Auch Edzard Ernst replizierte darauf. Seine Antwort fand sich auf der Titelseite der "Times" und führte dazu, dass der erste Privatsekretär von Charles auf offiziellem Briefpapier ein Beschwerdeschreiben an das Rektorat der Universität Exeter absetzte, in dem Ernst des Vertrauensbruchs bezichtigt wurde. Die Folge war eine einjährige Untersuchung über mögliche Verfehlungen des Professors, wobei er schließlich entlastet wurde. Allerdings: Zugleich stockte, wer weiß, warum, plötzlich die Finanzierung der Forschung. Die Mittel schrumpften immer weiter, bis Ernsts Abteilung 2011 geschlossen wurde. Ihm selber wurde die Rente nahegelegt.

King Charles III. wurde 1948 geboren, hat deutsche Vorfahren, bekam als Kind Globuli und widmet einen erheblichen Teil seines Lebens der Alternativheilkunde. Er misstraut der konventionellen Medizin, sehnt sich nach Spiritualität und mehr Intuition. Als Prinz warb er massiv für Verfahren wie Homöopathie, Osteopathie und auch abstruse Verfahren wie Detox, Irisdiagnostik und die Gerson-Therapie. Er freut sich, wenn man ihn einen Feind der Aufklärung nennt.

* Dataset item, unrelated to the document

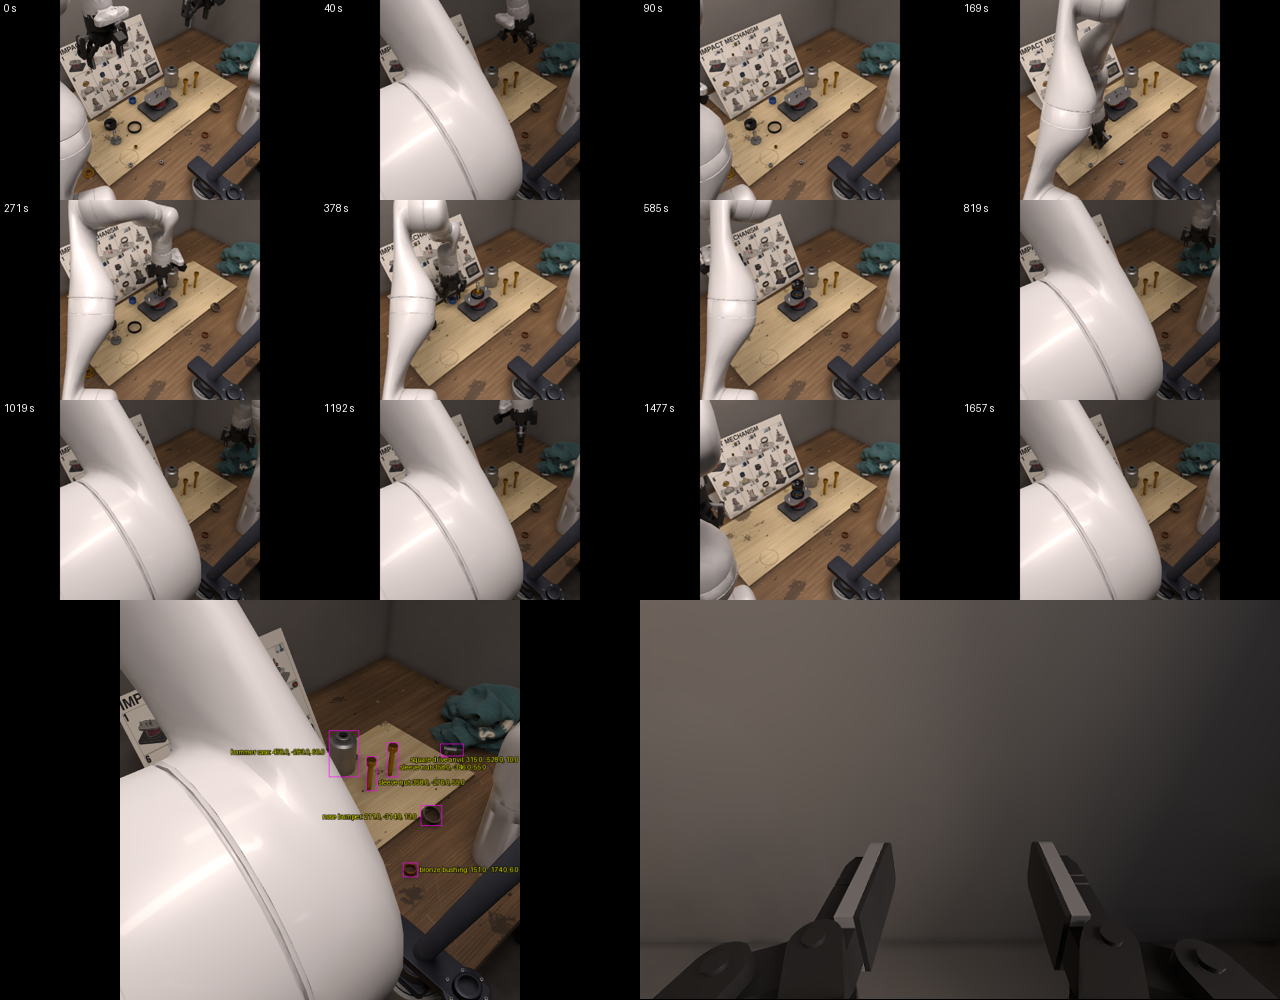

In seinem Ruhestand pendelt Ernst zwischen England und Frankreich. Er hält Vorträge, schreibt Medizin-Blogs und Bücher (auch solche, die erklären, für welche alternativmedizinischen Verfahren es solide Evidenz gibt).Er sagt, er sei dem nunmehrigen König nicht böse und hege auch keinen Groll. Er gesteht Charles zu, nur die allerbesten Absichten zu verfolgen. Charles meine es eh nur gut, was aber bei gleichzeitig fundamentaler Ahnungslosigkeit, enormem Sendungsbewusstsein samt breitem öffentlichem Echo und einer auffälligen Tendenz, sich mit den falschen Beratern zu umgeben, leider wenig nütze.

King Charles III. müsste sich von nun an kraft seiner neuen Rolle mit Einflussnahmen jedweder Art deutlich mehr zurückhalten. Sollte er es nicht tun, rät Ernst dazu, ihn an seine verfassungsmäßigen Grenzen zu erinnern. Denn das sei die einzige Kritik, die ihn richtig in Rage bringe.